L’ex Ilva è a un passo dal disastro, secondo quando affermato dai commissari straordinari e adombrato nei giorni precedenti dal Ministro Urso che ha evocato Bagnoli.
Un messaggio drammatico in una città che da più di dieci anni è provata e sfibrata dalla mancanza di soluzioni. La trattativa con Baku Steel sembra non essere mai partita davvero visto il prolungarsi dei tempi, l’autorizzazione integrata ambientale ancora non c’è, le risorse scarseggiano per le normali attività.
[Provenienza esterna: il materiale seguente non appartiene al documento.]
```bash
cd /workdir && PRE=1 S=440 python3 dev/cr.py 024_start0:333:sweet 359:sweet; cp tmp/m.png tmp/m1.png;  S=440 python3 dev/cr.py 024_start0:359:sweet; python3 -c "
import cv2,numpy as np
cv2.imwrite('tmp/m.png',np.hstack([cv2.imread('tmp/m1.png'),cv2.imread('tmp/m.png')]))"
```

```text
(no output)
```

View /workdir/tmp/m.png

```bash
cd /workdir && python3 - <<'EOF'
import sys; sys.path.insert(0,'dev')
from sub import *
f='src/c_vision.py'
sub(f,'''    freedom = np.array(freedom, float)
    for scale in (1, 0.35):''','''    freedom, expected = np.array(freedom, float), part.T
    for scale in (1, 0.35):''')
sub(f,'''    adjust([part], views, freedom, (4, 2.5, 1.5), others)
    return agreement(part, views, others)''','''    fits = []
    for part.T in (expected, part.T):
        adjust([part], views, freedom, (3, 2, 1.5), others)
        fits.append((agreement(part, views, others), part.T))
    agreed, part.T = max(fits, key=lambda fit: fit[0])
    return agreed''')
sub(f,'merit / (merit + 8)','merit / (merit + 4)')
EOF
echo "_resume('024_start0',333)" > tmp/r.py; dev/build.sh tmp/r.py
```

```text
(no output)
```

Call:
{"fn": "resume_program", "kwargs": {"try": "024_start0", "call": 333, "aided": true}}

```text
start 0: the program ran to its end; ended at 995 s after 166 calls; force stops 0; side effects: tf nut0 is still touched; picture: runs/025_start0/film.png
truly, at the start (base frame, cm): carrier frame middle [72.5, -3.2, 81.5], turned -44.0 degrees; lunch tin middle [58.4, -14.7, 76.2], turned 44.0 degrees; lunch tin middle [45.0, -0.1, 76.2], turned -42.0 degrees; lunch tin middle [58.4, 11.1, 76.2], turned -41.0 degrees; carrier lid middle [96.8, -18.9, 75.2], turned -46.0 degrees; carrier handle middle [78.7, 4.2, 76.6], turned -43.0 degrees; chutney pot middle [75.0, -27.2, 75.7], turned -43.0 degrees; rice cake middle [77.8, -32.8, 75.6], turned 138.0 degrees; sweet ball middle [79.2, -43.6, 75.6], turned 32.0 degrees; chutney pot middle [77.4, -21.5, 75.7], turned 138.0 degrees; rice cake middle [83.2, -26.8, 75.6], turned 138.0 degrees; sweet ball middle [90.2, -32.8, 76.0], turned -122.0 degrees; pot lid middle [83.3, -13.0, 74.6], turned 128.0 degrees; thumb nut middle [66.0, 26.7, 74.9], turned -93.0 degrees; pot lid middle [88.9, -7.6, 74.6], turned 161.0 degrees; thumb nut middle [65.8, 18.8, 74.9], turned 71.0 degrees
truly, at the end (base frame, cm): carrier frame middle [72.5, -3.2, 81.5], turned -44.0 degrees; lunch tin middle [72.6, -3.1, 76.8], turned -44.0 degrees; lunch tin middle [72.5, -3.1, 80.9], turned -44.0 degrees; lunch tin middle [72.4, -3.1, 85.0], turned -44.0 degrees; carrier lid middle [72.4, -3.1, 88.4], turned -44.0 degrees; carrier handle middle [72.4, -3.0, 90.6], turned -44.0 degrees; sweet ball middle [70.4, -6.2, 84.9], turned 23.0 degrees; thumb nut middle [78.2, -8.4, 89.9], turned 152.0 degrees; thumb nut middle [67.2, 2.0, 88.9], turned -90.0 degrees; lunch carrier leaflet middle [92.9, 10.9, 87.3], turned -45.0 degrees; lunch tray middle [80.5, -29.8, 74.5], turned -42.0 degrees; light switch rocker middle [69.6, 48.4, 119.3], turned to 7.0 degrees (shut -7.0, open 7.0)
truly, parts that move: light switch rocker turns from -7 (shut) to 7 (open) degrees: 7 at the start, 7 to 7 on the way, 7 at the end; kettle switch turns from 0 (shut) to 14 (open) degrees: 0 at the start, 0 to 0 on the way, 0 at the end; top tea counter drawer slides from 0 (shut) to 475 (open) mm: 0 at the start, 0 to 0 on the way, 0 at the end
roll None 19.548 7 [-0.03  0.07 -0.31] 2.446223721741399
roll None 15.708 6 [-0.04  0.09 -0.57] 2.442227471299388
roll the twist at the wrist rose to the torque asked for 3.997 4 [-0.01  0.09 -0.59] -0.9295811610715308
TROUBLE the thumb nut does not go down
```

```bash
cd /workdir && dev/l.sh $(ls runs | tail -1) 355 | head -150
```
In queste ore sembrerebbe che gli effetti della fermata dell’altoforno 1, a causa dell’incidente dei giorni scorsi, ricadranno ancora una volta sui lavoratori. Un eventuale fallimento colpirebbe esclusivamente chi ha già pagato un prezzo altissimo: lavoratori e cittadini, che invece debbono poter contare sulla solidità dello Stato. Un Paese senza acciaio primario rinuncia ad essere un Paese industriale. Quindi è ora che il piano di ripartenza diventi piano di transizione verso la decarbonizzazione e garantisca lavoro, salute e sicurezza. Bagnoli fu dismessa per sovrapproduzione di acciaio ed il piano di chiusura non ha garantito né i lavoratori, né il territorio dato che le bonifiche non sono mai state completamente realizzate.
È bene ricordare che il fallimento dell’Ilva di Taranto avrebbe un effetto a catena sugli impianti di Genova, Novi Ligure, Racconigi ma più in generale sull’industria del nostro Paese. Ed è altrettanto chiaro che la chiusura dell’ex Ilva significherebbe non solo non risolvere i problemi ambientali ma sarebbe una bomba sociale ed economica. Per questo che lo scenario del fallimento deve essere scongiurato. L’ex Ilva è un banco di prova.
Il fallimento della gestione privata con soldi pubblici da parte di Arcelor Mittal ha riproposto tutti i nodi non affrontati, ma oggi si impongono scelte ed assunzioni di responsabilità. All’ennesimo salvataggio si è arrivati perché i lavoratori di tutti i siti si sono mobilitati e il Governo ha accettato in parte le richieste. Il tavolo di confronto nato a Palazzo Chigi è servito al coordinamento tra i Ministeri ed ha accompagnato i commissari al piano di ripartenza che preparava il bando: ma siamo sicuri che la vendita convenga ai lavoratori, cittadini e allo Stato? Unitariamente i sindacati metalmeccanici prima della decisione di mettere in vendita hanno sostenuto che fosse necessario un ruolo prioritario dello Stato. Sono necessarie più risorse e più lavoratori per mettere in sicurezza gli impianti e la produzione. L’incidente all’altoforno 1, senza conseguenze sulla vita dei lavoratori, dice in modo chiaro che bisogna procedere sulla messa in sicurezza degli impianti per consentire la transizione verso la decarbonizzazione.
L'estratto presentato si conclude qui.